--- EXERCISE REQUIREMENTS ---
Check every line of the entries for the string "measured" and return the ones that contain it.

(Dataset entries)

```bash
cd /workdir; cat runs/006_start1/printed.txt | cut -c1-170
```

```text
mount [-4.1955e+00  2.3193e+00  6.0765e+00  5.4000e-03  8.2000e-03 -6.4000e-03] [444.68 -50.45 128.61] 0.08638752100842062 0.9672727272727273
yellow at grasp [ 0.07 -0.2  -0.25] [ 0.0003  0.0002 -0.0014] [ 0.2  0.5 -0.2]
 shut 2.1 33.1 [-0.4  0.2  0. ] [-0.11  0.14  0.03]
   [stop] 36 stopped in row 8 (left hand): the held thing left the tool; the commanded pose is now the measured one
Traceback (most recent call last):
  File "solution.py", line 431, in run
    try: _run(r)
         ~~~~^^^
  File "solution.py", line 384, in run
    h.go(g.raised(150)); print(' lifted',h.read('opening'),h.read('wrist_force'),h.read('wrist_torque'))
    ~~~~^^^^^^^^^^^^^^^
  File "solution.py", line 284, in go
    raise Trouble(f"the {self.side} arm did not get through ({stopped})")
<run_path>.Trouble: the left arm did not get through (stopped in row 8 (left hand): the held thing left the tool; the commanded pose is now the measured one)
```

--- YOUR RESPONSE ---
   [stop] 36 stopped in row 8 (left hand): the held thing left the tool; the commanded pose is now the measured one
<run_path>.Trouble: the left arm did not get through (stopped in row 8 (left hand): the held thing left the tool; the commanded pose is now the measured one)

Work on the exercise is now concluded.